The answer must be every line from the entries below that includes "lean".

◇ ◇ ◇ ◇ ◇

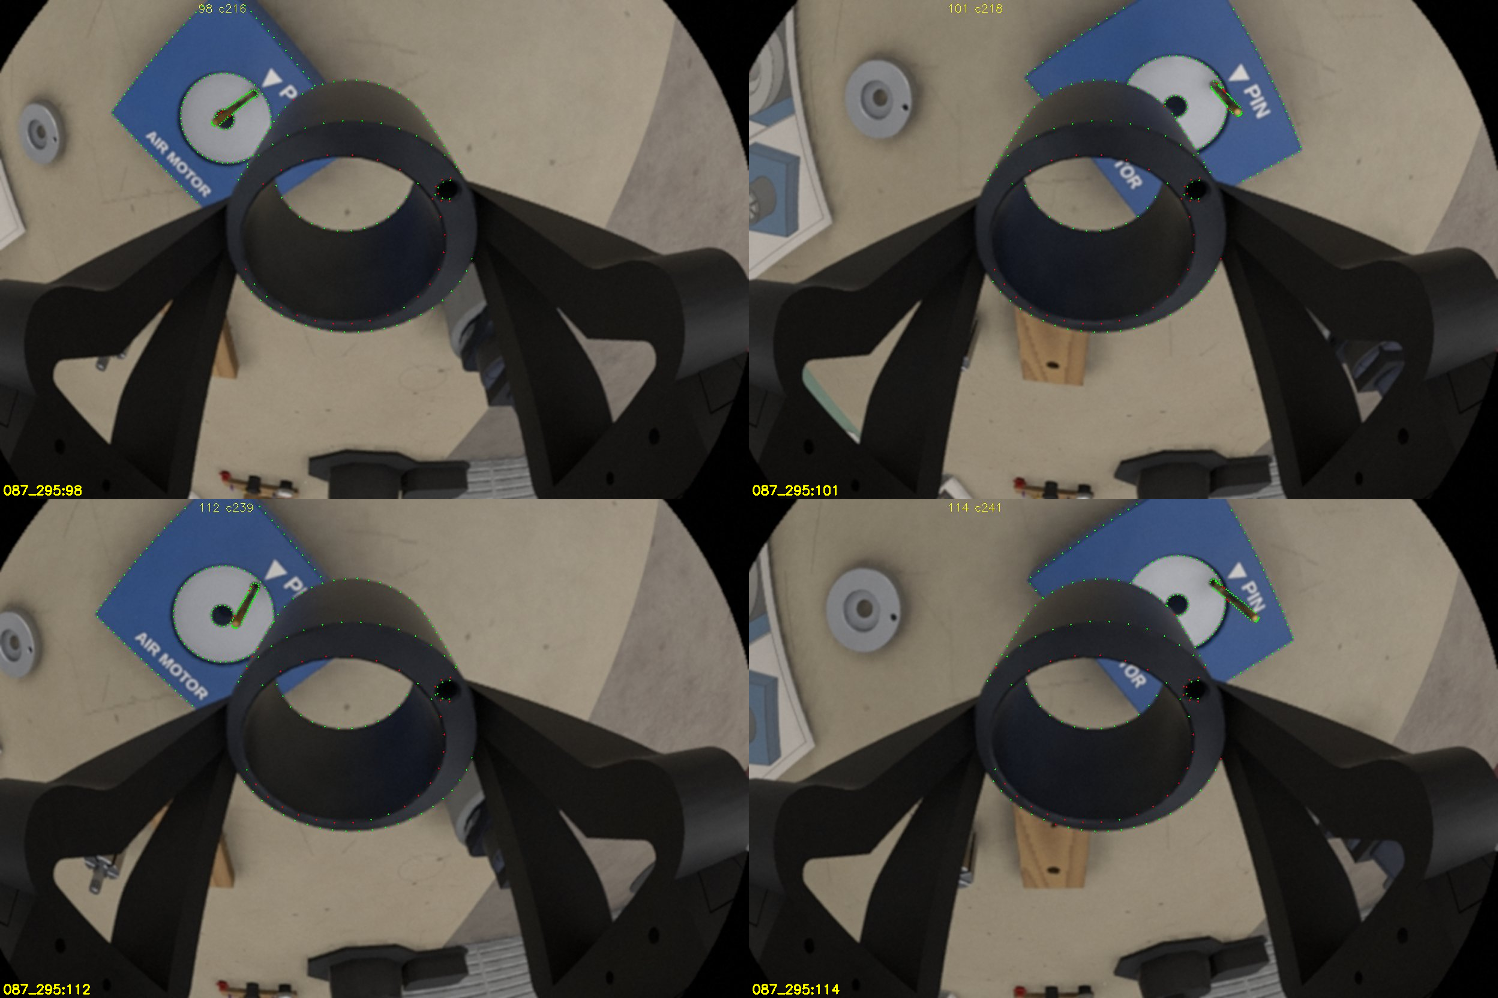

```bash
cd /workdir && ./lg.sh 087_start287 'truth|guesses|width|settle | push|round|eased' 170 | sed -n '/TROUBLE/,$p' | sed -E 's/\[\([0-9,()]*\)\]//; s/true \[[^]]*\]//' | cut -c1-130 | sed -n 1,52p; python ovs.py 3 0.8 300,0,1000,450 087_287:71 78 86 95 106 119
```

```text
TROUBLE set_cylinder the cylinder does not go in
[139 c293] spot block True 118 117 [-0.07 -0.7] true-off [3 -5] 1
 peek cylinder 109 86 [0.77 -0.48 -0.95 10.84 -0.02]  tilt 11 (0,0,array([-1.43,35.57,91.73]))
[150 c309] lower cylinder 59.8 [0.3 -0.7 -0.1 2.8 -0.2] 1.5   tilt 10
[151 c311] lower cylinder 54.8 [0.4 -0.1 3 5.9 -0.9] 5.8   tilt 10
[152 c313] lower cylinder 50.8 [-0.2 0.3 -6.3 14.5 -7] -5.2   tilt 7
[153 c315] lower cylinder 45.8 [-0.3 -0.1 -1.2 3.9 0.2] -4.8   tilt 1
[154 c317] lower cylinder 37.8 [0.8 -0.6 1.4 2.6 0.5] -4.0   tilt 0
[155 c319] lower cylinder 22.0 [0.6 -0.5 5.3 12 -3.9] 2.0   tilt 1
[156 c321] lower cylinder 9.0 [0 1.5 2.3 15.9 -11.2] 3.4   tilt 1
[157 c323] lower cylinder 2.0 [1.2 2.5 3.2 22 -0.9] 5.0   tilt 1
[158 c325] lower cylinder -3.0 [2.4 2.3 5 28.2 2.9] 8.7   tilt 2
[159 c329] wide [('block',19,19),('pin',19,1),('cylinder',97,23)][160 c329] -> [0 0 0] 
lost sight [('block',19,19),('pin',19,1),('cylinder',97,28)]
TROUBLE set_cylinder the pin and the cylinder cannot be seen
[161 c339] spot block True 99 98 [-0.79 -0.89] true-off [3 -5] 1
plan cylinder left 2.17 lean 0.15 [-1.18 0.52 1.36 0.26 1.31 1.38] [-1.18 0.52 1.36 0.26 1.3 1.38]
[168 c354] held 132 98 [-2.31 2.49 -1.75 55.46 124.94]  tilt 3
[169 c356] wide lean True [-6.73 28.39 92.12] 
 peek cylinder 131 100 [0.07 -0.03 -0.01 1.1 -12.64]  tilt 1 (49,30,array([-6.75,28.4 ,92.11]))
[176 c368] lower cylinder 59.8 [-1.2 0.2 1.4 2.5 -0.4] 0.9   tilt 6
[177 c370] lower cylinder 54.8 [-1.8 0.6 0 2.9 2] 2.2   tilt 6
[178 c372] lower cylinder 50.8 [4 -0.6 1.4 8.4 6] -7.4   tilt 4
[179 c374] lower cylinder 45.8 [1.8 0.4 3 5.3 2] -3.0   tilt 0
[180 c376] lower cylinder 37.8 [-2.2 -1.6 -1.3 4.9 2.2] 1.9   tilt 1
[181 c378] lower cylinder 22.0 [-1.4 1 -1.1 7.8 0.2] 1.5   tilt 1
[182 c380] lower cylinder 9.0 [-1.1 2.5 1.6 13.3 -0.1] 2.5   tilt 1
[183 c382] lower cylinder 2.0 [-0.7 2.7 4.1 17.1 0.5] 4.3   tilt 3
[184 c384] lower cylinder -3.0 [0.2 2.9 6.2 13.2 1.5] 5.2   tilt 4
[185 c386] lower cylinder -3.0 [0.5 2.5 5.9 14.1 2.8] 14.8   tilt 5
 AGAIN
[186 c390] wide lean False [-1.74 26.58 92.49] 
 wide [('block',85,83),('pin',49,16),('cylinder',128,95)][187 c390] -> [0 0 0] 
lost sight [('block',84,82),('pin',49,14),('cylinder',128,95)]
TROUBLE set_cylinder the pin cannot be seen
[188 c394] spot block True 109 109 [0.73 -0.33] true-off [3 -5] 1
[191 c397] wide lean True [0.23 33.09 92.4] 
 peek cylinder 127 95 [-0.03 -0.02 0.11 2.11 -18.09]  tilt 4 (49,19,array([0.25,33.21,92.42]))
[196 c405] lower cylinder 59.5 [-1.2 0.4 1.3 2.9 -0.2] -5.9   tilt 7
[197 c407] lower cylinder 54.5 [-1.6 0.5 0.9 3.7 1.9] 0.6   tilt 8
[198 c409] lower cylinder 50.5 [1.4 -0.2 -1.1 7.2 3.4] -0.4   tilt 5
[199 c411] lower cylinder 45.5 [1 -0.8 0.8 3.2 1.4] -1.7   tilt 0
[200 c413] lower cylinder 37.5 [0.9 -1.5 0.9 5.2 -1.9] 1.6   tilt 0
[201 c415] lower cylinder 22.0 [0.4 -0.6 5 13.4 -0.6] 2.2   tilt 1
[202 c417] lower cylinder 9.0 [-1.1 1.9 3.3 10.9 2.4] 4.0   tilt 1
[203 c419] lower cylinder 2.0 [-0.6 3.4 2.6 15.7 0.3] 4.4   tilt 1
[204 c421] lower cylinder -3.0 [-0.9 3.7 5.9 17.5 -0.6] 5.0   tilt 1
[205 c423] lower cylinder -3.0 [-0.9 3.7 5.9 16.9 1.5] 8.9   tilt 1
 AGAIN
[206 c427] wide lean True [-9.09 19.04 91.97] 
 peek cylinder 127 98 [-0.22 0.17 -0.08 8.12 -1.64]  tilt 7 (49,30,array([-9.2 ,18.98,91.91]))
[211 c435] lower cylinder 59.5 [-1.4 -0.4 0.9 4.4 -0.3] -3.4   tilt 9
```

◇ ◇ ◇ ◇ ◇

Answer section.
plan cylinder left 2.17 lean 0.15 [-1.18 0.52 1.36 0.26 1.31 1.38] [-1.18 0.52 1.36 0.26 1.3 1.38]
[169 c356] wide lean True [-6.73 28.39 92.12] 
[186 c390] wide lean False [-1.74 26.58 92.49] 
[191 c397] wide lean True [0.23 33.09 92.4] 
[206 c427] wide lean True [-9.09 19.04 91.97] 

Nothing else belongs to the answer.